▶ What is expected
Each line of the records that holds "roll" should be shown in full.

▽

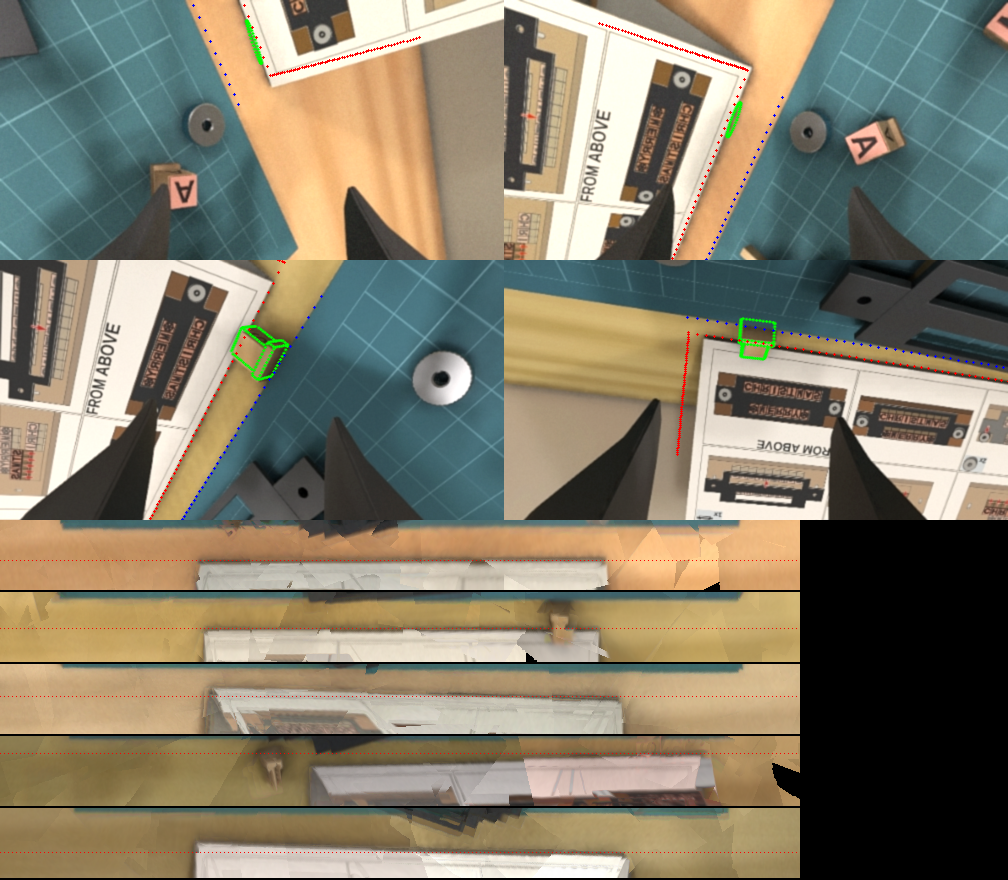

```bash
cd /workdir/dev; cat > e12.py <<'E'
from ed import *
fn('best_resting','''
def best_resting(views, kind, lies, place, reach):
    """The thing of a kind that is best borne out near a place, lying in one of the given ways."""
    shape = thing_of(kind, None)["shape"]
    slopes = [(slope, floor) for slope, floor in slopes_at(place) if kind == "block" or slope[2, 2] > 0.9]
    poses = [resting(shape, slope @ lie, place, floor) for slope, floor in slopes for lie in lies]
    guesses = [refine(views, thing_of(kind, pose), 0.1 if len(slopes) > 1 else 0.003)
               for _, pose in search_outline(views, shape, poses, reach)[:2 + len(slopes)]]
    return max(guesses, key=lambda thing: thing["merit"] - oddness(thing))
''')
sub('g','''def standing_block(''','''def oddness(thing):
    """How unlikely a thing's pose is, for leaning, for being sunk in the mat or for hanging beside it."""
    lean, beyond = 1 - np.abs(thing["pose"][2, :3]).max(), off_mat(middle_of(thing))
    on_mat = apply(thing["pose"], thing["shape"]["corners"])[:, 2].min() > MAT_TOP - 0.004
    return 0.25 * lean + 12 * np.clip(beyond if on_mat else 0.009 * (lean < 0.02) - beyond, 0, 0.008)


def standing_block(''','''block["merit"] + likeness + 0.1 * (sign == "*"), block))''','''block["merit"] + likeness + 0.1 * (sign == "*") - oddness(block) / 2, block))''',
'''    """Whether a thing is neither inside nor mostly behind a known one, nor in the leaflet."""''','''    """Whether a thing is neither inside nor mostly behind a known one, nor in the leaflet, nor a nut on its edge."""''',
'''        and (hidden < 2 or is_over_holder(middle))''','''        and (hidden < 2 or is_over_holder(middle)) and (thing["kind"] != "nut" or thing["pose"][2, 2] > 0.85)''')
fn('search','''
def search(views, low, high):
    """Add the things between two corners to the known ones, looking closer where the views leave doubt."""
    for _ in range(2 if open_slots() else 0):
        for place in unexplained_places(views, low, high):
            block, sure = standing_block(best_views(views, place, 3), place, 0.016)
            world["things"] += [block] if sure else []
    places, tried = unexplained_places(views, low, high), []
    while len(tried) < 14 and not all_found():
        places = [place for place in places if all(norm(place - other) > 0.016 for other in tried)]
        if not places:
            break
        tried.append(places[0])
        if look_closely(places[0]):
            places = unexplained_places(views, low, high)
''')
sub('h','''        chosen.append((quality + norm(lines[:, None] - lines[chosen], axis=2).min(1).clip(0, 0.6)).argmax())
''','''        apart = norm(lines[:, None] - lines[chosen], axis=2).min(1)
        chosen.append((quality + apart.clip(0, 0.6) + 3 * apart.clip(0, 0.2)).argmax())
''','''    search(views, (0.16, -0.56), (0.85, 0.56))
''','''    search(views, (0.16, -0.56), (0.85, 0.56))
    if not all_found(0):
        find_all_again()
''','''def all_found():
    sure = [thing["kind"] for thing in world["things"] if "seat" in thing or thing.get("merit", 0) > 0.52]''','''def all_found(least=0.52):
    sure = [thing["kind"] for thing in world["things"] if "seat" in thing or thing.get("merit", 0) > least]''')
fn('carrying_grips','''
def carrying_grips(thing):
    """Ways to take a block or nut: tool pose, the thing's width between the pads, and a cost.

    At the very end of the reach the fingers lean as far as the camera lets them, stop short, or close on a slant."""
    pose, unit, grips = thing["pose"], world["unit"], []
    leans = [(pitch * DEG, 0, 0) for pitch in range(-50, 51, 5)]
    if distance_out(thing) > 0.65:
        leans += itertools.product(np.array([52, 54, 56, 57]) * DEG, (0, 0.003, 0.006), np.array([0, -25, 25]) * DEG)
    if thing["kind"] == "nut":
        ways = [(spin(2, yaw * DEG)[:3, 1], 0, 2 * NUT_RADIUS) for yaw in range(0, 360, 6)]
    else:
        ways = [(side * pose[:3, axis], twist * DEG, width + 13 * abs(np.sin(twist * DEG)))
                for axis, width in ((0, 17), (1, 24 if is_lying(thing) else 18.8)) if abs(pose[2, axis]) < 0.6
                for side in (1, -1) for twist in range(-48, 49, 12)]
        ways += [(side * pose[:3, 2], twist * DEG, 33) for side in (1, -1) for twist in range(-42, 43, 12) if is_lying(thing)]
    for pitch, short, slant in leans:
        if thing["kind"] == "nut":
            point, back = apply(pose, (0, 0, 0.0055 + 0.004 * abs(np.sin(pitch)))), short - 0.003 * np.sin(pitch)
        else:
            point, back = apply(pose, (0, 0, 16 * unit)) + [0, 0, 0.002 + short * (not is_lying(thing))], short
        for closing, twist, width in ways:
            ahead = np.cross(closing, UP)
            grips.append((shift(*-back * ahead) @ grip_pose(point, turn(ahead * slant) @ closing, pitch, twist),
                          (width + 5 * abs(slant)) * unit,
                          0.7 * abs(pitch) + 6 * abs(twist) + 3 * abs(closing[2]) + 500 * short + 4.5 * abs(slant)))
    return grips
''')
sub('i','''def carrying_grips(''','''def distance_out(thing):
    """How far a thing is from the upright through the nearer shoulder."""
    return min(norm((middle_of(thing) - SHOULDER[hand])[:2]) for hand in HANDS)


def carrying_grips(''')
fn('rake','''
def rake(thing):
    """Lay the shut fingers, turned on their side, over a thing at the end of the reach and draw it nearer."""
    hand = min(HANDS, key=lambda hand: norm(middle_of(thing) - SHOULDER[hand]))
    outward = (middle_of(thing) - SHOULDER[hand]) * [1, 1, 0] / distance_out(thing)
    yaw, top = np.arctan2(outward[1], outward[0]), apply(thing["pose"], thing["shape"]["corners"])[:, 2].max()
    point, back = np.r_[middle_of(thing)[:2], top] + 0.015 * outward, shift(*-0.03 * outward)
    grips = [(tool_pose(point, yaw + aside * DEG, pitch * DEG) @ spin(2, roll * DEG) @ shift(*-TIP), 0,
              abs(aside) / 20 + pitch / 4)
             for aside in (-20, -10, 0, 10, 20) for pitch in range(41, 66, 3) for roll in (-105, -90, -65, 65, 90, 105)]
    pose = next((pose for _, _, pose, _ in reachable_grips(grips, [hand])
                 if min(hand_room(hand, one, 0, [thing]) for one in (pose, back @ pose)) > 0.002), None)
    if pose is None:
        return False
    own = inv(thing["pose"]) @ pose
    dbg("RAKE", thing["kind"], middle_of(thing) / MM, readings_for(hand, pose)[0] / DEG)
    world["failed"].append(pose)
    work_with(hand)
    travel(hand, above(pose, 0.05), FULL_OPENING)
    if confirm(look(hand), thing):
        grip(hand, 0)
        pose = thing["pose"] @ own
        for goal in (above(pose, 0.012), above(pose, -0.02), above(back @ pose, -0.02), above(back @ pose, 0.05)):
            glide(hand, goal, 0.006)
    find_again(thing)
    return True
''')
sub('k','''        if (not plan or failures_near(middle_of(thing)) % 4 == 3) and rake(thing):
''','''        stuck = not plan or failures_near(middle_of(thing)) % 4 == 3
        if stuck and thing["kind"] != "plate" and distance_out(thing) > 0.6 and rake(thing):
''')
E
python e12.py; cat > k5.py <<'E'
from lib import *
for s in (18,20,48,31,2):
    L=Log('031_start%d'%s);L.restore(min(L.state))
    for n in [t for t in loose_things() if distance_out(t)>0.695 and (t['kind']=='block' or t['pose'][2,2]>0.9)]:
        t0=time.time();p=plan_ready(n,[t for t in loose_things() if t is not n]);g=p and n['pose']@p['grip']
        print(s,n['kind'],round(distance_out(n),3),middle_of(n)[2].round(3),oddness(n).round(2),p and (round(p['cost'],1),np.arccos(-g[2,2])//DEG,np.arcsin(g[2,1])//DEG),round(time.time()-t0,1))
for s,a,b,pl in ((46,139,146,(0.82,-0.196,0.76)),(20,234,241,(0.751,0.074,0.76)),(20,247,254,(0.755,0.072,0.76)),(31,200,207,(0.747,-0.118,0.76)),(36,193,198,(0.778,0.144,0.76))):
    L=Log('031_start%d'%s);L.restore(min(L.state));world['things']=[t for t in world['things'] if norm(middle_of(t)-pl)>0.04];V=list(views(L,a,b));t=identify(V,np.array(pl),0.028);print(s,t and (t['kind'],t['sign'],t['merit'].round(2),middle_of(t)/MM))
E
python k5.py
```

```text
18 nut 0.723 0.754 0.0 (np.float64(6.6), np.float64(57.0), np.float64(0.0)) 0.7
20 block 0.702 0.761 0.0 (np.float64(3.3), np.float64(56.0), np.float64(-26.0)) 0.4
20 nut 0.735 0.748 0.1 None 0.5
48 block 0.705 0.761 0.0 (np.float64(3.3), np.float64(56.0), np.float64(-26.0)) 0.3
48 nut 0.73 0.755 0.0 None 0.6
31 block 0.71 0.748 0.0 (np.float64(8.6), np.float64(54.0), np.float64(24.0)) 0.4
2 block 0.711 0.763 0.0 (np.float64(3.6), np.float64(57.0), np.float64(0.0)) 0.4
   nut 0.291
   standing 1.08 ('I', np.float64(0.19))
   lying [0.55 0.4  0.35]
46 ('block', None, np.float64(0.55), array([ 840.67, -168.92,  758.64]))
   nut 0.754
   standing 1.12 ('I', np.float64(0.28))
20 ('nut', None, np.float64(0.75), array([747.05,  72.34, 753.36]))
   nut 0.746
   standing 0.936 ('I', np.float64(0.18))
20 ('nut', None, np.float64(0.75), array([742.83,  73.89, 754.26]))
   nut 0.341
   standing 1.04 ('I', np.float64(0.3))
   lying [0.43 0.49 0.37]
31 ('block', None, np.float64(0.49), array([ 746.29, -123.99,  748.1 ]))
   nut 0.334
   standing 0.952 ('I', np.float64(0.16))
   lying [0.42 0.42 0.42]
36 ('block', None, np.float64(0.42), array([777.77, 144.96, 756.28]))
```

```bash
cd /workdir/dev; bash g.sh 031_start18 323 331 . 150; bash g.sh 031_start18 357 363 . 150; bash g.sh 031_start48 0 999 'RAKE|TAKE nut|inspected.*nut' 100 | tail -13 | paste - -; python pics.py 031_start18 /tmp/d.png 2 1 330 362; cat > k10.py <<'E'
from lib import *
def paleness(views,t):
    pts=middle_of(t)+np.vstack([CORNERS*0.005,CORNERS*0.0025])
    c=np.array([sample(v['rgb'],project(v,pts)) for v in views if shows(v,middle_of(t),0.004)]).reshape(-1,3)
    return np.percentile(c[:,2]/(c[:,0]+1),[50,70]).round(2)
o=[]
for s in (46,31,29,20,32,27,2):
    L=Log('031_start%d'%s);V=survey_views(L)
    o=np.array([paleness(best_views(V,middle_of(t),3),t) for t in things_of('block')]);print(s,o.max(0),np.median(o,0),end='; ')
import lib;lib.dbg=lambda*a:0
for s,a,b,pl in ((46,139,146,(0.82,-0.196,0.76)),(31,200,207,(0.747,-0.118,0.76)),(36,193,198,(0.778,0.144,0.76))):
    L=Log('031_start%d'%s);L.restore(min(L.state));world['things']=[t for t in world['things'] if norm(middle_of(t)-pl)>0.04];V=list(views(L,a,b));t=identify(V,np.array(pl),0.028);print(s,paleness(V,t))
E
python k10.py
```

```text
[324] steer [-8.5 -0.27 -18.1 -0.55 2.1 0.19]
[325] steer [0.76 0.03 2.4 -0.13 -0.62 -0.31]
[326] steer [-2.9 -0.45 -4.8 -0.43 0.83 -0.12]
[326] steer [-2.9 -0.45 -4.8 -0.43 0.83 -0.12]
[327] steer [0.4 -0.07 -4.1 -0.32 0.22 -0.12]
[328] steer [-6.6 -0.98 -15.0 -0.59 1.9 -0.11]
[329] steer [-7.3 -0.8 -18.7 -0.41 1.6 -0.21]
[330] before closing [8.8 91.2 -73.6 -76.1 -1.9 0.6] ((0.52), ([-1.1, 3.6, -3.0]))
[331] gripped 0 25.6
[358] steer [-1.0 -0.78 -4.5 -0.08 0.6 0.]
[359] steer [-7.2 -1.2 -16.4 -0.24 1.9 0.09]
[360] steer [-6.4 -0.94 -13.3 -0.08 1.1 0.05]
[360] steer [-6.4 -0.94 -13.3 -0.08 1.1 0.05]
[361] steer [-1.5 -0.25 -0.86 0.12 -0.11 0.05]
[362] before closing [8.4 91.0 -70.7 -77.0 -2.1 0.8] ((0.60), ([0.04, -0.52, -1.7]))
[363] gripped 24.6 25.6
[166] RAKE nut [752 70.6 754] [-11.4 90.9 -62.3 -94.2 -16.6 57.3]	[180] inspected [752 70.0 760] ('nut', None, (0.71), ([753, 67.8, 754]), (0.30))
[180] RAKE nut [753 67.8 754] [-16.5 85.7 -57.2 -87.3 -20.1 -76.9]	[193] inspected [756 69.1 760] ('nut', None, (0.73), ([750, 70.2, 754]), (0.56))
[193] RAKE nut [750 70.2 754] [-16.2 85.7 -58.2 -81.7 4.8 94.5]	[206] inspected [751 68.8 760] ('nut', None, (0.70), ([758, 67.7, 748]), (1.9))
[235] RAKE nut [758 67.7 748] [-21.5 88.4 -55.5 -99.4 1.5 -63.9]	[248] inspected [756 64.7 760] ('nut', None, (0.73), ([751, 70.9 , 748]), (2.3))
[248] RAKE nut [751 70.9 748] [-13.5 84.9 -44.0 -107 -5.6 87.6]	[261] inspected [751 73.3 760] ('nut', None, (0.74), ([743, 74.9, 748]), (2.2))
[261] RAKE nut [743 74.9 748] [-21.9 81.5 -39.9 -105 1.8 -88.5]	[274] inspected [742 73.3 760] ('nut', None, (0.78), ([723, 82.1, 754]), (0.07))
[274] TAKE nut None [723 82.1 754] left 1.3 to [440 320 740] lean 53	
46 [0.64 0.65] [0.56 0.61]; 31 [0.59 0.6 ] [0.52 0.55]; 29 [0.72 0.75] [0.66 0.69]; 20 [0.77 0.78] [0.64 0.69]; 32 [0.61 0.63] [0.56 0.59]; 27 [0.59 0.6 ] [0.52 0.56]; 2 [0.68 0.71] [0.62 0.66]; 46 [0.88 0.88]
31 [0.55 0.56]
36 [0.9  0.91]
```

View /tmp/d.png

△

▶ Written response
    grips = [(tool_pose(point, yaw + aside * DEG, pitch * DEG) @ spin(2, roll * DEG) @ shift(*-TIP), 0,
             for aside in (-20, -10, 0, 10, 20) for pitch in range(41, 66, 3) for roll in (-105, -90, -65, 65, 90, 105)]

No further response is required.